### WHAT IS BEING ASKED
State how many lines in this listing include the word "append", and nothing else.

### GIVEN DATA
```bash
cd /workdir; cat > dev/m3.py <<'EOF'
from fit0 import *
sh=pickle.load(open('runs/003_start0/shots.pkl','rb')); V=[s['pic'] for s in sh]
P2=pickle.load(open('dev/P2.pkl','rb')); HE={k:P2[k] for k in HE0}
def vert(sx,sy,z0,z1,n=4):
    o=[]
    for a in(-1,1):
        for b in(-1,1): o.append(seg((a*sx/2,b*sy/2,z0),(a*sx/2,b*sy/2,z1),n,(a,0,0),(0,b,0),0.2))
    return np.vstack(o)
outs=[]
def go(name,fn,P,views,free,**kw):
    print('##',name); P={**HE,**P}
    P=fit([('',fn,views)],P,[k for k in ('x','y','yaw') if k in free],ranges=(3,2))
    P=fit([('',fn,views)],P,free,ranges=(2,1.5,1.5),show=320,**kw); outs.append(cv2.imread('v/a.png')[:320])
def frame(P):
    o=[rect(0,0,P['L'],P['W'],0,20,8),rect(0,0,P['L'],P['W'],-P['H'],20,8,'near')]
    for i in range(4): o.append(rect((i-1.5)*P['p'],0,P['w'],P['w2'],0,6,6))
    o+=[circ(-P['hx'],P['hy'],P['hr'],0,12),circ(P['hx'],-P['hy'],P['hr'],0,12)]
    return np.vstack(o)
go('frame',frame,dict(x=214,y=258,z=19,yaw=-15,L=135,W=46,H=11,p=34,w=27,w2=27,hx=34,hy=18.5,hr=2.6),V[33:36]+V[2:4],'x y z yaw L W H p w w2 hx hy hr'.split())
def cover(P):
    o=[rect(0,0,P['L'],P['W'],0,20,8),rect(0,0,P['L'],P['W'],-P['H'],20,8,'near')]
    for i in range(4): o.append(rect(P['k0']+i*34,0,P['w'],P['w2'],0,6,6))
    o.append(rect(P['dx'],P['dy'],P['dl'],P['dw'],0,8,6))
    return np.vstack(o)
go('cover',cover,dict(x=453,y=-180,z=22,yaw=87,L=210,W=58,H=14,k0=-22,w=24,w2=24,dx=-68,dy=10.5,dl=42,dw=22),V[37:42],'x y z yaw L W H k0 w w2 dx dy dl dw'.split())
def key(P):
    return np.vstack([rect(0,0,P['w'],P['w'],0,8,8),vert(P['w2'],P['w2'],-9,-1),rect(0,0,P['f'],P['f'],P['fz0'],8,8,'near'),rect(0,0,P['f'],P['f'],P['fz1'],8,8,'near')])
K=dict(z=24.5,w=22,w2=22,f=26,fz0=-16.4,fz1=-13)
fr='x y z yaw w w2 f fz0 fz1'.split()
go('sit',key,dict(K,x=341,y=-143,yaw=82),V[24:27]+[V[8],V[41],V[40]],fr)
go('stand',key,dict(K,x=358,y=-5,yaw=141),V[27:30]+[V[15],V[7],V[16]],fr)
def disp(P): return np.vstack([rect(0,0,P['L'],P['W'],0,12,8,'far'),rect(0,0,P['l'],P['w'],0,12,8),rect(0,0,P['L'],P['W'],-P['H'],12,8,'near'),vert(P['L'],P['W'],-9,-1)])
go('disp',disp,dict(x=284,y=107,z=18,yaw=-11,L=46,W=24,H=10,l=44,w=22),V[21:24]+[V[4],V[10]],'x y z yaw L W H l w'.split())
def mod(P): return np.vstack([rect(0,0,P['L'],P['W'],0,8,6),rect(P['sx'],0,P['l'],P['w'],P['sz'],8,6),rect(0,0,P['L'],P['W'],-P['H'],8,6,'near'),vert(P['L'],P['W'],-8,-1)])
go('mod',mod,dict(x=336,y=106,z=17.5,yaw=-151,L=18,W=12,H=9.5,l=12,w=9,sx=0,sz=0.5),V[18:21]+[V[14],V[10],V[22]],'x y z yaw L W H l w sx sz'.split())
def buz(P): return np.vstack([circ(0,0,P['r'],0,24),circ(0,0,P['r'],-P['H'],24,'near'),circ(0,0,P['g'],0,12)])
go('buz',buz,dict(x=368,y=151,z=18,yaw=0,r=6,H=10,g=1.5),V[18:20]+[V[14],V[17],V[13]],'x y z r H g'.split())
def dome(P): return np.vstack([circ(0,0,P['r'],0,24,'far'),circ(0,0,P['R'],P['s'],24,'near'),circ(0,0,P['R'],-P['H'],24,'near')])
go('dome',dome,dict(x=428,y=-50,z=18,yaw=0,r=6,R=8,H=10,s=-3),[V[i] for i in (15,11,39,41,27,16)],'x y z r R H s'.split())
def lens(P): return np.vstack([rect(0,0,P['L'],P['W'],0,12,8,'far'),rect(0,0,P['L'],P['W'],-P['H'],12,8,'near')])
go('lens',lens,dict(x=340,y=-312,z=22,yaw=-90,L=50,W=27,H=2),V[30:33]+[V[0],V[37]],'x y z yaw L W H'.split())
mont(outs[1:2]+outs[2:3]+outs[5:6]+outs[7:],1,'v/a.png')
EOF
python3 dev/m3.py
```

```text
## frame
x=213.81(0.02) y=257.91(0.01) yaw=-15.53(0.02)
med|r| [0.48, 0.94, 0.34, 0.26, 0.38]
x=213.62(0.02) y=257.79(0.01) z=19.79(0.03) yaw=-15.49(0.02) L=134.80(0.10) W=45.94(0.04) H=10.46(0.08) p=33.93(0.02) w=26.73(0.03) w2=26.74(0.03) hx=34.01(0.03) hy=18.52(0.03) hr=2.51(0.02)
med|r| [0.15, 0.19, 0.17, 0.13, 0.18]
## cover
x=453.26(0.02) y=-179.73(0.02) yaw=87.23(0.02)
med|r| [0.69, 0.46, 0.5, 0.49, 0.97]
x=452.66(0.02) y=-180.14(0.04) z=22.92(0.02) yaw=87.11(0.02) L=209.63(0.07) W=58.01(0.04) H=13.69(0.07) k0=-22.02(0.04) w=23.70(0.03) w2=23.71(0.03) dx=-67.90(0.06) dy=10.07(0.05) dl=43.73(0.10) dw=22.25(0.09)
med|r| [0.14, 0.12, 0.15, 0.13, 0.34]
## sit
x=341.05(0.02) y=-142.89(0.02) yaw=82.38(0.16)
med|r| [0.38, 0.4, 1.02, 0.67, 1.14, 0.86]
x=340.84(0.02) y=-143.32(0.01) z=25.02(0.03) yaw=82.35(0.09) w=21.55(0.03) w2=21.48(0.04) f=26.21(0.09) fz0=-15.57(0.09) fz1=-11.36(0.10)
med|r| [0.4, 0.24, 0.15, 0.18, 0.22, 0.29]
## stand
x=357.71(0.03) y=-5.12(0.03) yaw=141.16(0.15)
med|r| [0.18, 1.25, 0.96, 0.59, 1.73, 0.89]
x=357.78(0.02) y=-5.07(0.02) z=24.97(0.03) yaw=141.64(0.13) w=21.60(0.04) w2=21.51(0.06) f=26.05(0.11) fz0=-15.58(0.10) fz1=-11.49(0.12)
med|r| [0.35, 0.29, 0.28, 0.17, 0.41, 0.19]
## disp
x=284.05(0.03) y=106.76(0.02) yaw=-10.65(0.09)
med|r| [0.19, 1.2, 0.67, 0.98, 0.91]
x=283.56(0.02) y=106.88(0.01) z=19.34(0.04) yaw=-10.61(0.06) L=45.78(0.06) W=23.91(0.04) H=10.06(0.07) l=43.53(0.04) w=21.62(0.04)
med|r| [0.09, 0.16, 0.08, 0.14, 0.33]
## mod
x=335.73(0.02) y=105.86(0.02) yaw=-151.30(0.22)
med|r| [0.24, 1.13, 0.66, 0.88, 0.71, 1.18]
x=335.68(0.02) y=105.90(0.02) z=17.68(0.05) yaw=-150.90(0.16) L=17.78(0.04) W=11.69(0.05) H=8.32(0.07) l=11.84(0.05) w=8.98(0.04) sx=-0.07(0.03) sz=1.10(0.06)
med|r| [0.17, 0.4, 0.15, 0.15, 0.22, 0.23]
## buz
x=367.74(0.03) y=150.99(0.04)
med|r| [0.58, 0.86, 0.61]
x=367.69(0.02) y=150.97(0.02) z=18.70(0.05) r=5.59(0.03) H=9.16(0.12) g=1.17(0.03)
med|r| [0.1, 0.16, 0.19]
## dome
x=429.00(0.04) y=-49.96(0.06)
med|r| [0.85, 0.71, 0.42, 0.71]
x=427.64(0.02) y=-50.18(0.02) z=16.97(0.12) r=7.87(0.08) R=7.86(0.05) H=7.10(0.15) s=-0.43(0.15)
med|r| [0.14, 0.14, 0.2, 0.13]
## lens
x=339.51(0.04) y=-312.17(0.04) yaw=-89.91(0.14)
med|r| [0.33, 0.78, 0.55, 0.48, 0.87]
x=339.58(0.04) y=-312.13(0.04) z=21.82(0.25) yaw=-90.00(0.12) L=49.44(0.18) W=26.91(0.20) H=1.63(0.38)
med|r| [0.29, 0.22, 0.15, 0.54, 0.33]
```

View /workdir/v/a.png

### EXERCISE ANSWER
5